Presume you're looking to have different OpenSSL configuration files available to the OpenSSL libraries when they initialise within your various Apache instances, passing its location via the OPENSSL_CONF environment variable (though see question below)?

In which case, using the Apache SetEnv directive may be too late. See https://httpd.apache.org/docs/2.4/mod/mod_env.html which says:
    The internal environment variables set by this directive are set after most early request processing directives are run, such as access control and URI-to-filename mapping. If the environment variable you're setting is meant as input into this early phase of processing such as the RewriteRule directive, you should instead set the environment variable with SetEnvIf.
Try the PassEnv directive instead, which says:
    Specifies one or more native system environment variables to make available as internal environment variables, which are available to Apache HTTP Server modules as well as propagated to CGI scripts and SSI pages. Values come from the native OS environment of the shell which invoked the httpd process.

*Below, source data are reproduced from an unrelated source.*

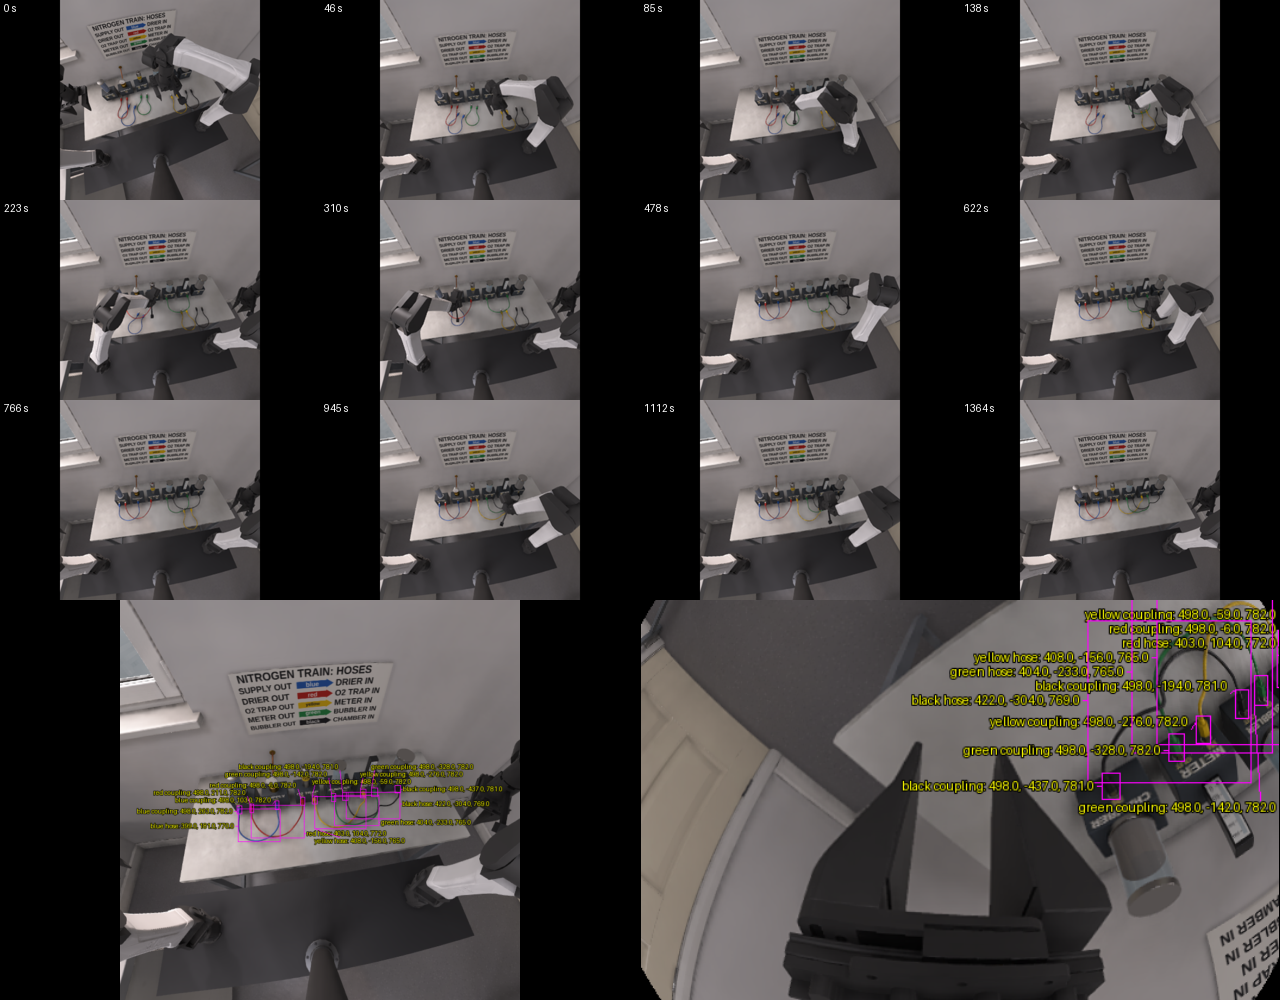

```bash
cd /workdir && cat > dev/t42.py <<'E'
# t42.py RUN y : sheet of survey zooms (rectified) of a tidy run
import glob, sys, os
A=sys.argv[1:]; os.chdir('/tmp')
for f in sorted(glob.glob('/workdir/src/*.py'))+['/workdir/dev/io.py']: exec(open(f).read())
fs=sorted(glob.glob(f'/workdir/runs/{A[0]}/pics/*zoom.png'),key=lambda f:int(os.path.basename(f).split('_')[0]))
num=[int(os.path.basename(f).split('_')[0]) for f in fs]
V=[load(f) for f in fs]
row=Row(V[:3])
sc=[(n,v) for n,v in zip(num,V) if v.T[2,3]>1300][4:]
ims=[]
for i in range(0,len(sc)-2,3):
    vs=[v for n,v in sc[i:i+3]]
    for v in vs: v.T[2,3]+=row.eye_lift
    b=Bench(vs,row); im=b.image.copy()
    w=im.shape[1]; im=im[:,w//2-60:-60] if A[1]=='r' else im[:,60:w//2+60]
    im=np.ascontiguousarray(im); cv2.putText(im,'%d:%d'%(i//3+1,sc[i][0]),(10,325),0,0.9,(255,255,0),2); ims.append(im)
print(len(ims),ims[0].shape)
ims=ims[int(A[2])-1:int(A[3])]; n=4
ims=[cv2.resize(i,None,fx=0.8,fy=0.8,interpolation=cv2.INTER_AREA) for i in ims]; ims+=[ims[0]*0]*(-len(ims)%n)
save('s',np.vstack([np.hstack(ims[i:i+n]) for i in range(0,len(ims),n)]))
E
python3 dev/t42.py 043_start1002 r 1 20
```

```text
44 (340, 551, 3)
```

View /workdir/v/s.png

This may still be too late for some SSL handling though, and am intrigued what element of the OpenSSL configuration file you're picking up with each Apache instance, which isn't uniquely definable in the Apache configuration through the various Apache SSL directives https://httpd.apache.org/docs/current/mod/mod_ssl.html

I've only needed OpenSSL configuration files when working with the openssl command, for managing certificates.